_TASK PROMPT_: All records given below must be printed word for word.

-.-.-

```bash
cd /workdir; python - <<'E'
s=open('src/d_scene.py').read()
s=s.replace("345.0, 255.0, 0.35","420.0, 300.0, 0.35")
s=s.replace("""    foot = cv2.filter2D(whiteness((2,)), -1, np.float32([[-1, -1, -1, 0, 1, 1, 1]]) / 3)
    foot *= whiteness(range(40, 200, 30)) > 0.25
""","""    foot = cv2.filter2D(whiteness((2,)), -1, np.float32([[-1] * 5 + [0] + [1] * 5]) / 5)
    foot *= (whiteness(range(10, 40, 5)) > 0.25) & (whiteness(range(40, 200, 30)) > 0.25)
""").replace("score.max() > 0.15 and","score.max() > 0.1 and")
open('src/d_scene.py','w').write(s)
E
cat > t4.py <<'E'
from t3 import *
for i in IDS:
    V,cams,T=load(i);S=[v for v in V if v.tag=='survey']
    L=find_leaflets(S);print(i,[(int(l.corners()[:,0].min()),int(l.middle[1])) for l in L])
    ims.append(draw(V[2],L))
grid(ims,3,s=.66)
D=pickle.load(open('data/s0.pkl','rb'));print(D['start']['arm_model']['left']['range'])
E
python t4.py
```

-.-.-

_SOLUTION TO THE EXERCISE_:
```bash
cd /workdir; python - <<'E'
s=open('src/d_scene.py').read()
s=s.replace("345.0, 255.0, 0.35","420.0, 300.0, 0.35")
s=s.replace("""    foot = cv2.filter2D(whiteness((2,)), -1, np.float32([[-1, -1, -1, 0, 1, 1, 1]]) / 3)
    foot *= whiteness(range(40, 200, 30)) > 0.25
""","""    foot = cv2.filter2D(whiteness((2,)), -1, np.float32([[-1] * 5 + [0] + [1] * 5]) / 5)
    foot *= (whiteness(range(10, 40, 5)) > 0.25) & (whiteness(range(40, 200, 30)) > 0.25)
""").replace("score.max() > 0.15 and","score.max() > 0.1 and")
open('src/d_scene.py','w').write(s)
E
cat > t4.py <<'E'
from t3 import *
for i in IDS:
    V,cams,T=load(i);S=[v for v in V if v.tag=='survey']
    L=find_leaflets(S);print(i,[(int(l.corners()[:,0].min()),int(l.middle[1])) for l in L])
    ims.append(draw(V[2],L))
grid(ims,3,s=.66)
D=pickle.load(open('data/s0.pkl','rb'));print(D['start']['arm_model']['left']['range'])
E
python t4.py
```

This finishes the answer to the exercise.